Modulating the anodic electrochemiluminescence of graphitic carbon nitride by thiophene doping

Abstract

As an attractive electrochemiluminescence (ECL) emitter, graphitic carbon nitride (g-CN) still suffers from weak anodic ECL signals. In this work, a simple molecular engineering strategy is employed to modulate the anodic ECL of g-CN by thiophene doping. Thiophene doped g-CN (CNA) nanosheets show ca. a 6-fold enhanced and red-shift ECL emissions compared to pristine g-CN nanosheets. The optical and ECL property studies reveal that thiophene doping can not only evaluate g-CN electric conductivity by intramolecular electron transfer but also narrow the bandgap, leading to the enhancement and bathochromic shift of ECL emissions. The effects of various factors including the thiophene doping amount, solution pH, coreactant concentration and adopted potential range on the anodic ECL of CNA nanosheets are further investigated for understanding the mechanism of ECL enhancement and obtaining a strong and stable anodic ECL emission.

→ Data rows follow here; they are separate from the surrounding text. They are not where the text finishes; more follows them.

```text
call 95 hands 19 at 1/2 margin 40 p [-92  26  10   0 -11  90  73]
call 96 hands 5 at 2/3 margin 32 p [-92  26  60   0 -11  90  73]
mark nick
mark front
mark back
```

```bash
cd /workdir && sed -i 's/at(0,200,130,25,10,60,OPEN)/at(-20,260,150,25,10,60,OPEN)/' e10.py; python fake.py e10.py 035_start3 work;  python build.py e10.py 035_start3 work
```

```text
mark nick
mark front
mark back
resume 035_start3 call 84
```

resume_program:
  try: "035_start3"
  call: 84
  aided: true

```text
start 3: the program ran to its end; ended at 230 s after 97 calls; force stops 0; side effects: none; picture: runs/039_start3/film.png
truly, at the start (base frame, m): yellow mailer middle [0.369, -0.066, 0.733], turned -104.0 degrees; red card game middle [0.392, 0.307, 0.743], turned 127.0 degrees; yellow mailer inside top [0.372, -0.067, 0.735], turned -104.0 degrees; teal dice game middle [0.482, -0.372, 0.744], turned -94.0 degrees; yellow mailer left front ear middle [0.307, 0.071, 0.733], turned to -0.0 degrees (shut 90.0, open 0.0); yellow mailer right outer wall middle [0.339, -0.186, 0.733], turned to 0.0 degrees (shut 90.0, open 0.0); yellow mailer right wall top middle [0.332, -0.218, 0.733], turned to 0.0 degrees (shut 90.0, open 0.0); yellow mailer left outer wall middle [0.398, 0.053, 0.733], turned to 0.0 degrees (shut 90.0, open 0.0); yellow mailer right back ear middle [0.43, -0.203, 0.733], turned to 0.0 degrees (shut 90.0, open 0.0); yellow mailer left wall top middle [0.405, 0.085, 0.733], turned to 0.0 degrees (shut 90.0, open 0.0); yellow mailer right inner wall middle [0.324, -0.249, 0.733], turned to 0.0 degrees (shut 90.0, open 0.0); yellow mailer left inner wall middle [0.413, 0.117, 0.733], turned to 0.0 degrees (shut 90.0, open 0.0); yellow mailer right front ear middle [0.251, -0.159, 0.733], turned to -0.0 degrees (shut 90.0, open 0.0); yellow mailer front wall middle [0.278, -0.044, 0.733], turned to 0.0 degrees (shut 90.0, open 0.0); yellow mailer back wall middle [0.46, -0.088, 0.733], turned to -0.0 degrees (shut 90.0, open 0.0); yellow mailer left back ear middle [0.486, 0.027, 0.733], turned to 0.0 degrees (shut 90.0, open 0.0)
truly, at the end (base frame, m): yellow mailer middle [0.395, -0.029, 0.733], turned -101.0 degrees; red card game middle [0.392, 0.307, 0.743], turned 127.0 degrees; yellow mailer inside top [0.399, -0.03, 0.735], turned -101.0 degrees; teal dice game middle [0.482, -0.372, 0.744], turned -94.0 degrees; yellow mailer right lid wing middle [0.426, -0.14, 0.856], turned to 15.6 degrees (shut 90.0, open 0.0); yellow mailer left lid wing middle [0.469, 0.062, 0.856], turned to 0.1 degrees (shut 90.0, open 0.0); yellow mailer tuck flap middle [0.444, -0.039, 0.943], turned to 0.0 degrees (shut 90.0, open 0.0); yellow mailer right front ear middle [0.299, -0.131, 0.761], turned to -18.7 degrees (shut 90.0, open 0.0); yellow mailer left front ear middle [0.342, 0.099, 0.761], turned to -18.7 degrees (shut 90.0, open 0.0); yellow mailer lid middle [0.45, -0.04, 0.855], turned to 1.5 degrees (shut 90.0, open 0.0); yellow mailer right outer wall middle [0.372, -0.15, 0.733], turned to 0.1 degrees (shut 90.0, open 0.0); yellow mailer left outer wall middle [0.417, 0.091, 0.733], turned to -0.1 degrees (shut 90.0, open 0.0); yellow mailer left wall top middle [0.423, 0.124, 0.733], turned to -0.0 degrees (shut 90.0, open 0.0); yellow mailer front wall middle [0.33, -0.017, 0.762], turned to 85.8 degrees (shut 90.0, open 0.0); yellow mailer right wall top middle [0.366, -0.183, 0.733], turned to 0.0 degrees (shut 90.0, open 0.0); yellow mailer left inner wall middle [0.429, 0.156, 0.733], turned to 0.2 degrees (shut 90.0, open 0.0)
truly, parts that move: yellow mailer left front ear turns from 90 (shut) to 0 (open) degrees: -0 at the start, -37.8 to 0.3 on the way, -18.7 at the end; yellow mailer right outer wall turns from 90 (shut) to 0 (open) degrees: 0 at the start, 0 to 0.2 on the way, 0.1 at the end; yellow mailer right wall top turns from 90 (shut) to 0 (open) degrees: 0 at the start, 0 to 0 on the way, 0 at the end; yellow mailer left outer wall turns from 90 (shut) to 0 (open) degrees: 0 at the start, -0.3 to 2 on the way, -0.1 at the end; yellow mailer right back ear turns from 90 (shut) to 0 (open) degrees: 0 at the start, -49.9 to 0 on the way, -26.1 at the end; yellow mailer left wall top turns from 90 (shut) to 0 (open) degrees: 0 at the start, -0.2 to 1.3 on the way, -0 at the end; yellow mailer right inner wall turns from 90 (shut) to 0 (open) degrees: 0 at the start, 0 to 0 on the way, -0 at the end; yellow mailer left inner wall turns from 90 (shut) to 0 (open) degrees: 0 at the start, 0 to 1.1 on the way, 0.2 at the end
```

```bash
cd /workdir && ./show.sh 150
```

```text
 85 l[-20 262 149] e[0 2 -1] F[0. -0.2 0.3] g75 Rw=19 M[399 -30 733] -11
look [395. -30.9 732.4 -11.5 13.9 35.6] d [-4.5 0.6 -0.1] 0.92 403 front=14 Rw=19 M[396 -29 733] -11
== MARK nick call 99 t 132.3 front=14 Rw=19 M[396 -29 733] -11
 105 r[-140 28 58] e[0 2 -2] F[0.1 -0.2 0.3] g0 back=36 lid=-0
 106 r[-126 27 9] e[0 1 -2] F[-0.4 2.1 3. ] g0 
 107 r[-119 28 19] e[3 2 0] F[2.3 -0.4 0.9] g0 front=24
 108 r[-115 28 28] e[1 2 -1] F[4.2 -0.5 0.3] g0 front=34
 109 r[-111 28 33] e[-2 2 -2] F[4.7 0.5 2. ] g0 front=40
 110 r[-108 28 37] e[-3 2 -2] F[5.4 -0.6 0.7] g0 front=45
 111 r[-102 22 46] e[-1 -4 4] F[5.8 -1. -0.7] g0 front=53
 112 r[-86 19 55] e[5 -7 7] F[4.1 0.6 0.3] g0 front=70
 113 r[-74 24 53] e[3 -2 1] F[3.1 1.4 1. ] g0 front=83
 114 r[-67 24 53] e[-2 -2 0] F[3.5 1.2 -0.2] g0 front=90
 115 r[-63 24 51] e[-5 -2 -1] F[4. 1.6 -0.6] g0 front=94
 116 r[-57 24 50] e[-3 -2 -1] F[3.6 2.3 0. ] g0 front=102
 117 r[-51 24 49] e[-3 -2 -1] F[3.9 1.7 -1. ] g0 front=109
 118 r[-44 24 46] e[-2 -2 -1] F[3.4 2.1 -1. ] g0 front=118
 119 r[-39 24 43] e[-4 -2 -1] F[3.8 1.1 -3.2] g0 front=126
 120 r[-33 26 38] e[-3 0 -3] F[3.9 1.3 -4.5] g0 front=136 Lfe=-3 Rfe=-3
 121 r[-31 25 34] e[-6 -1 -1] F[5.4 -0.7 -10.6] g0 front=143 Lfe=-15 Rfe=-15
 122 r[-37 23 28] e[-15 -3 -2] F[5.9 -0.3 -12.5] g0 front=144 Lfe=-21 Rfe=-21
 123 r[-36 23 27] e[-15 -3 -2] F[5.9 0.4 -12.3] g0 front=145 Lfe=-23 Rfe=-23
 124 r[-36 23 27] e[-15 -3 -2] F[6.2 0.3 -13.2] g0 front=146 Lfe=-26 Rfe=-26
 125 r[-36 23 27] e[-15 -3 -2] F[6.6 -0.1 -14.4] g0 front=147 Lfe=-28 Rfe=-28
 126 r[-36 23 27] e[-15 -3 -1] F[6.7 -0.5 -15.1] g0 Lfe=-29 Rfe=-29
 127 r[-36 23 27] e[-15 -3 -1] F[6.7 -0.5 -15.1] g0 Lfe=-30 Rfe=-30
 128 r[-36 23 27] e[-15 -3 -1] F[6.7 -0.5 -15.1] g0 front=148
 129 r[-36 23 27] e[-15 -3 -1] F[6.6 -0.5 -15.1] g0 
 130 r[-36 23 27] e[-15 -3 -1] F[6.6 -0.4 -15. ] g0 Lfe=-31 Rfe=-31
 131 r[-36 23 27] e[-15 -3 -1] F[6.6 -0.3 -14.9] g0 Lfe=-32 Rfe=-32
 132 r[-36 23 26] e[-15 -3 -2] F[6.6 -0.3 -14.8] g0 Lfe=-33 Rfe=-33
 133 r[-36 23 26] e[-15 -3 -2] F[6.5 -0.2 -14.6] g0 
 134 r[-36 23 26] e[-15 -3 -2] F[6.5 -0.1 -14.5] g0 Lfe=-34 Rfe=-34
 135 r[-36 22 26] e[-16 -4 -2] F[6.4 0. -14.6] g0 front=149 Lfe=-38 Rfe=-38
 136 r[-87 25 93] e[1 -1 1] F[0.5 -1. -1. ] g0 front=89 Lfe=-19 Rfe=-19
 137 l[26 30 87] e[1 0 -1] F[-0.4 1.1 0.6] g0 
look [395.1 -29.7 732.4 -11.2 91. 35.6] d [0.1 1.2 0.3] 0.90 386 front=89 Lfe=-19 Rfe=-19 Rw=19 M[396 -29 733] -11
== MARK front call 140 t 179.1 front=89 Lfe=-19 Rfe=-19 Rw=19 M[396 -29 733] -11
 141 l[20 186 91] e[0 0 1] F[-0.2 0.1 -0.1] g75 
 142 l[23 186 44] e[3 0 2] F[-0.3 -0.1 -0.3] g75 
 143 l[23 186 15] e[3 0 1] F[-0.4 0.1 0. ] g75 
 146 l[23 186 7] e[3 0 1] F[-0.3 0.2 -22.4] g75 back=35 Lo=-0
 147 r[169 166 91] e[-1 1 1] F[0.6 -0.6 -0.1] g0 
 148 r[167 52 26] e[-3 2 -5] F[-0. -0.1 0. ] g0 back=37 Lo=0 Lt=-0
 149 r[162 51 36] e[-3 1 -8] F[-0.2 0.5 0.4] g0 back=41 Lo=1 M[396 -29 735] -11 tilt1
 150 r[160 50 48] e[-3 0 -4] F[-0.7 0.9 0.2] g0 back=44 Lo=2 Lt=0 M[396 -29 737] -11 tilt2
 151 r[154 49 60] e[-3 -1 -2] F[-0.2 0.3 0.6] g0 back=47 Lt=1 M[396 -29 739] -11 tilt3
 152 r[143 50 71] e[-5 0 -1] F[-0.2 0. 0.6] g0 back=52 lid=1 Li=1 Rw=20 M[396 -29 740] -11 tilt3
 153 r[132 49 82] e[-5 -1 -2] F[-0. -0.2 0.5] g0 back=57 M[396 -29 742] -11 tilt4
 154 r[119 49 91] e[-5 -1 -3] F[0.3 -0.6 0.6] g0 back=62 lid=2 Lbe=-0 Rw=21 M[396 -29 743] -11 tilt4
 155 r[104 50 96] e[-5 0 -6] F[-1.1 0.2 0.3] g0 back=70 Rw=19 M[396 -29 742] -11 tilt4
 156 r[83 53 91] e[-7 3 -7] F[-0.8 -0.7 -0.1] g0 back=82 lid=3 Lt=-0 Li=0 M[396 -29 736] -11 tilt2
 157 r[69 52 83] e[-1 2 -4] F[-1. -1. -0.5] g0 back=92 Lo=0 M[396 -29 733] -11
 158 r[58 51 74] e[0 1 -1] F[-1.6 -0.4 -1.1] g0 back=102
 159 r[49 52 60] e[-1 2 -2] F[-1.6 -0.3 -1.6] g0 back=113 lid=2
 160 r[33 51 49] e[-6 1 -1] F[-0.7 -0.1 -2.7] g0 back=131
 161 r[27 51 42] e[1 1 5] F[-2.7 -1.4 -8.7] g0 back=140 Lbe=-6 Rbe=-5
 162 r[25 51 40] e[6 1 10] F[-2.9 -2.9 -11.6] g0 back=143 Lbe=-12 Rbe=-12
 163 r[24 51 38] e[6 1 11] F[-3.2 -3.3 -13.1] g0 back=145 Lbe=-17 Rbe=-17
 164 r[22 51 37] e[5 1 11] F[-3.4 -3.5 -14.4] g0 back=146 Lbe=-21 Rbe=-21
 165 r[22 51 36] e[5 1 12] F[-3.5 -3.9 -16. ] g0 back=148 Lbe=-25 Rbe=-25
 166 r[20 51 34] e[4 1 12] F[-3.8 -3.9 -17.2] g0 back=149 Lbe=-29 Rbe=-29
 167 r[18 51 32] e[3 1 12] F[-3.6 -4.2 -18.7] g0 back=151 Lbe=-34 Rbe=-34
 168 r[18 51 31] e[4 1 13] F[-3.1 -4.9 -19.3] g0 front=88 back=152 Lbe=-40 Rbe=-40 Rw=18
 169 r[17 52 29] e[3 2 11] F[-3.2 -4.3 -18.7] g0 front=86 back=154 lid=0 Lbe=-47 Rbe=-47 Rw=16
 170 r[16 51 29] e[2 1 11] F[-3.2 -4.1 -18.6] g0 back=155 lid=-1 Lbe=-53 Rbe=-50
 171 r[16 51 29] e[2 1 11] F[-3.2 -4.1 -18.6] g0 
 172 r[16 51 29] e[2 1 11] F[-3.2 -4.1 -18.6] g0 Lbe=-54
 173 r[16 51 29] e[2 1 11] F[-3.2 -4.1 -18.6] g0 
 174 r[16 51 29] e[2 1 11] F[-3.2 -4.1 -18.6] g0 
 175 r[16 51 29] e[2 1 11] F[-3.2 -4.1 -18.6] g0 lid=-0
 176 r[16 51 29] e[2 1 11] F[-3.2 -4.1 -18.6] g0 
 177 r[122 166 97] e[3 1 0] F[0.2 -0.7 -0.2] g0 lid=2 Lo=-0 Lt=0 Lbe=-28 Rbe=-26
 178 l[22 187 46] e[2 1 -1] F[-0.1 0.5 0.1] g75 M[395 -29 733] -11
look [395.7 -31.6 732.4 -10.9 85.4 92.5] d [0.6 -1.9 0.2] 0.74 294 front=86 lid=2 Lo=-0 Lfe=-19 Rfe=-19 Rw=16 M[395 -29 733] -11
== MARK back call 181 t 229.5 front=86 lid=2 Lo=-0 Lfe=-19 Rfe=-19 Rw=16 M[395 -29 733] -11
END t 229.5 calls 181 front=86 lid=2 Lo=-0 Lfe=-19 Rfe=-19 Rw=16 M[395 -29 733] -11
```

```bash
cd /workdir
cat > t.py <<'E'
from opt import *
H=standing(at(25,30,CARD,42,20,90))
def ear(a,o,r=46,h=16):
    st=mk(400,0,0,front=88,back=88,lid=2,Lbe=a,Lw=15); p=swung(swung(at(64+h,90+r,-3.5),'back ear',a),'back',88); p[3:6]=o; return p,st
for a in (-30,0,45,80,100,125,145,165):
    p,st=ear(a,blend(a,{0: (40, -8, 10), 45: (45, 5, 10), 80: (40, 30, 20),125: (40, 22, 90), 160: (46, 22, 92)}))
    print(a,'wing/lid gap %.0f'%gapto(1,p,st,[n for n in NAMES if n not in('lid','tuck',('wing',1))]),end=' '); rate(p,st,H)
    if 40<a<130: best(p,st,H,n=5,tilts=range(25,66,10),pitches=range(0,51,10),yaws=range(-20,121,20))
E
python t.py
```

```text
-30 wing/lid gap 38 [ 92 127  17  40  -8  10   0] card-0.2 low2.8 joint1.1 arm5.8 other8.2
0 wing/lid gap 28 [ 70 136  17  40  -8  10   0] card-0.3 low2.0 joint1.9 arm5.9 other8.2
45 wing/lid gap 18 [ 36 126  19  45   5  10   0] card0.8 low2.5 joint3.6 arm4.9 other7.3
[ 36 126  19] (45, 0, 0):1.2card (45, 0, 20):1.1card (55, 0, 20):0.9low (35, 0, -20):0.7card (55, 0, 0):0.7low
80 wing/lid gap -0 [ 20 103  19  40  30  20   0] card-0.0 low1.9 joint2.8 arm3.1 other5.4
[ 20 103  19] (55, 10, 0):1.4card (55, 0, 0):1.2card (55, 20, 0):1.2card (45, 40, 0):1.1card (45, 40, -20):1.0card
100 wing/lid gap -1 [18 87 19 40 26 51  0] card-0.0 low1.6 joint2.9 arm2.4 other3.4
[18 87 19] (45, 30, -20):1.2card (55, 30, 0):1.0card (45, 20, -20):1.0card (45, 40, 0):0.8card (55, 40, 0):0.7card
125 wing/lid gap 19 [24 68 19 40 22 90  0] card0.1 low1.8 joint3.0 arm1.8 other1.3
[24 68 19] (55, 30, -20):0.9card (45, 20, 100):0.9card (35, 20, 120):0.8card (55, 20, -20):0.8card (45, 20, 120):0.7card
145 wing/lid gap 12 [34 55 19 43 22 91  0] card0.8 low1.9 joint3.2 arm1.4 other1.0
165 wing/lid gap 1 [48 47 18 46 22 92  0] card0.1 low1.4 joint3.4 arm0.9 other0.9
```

On this basis, the CNA nanosheets modified electrode is used as a signal probe for Cu²⁺ detection, and the probe shows a linear response to Cu²⁺ in the concentration range of 5 nM to 50 μM and high selectivity towards other possible interfering metal ions. Our work may provide a promising pathway for the modulation of g-CN ECL by molecular engineering, and the improved anodic ECL may promote its sensing application.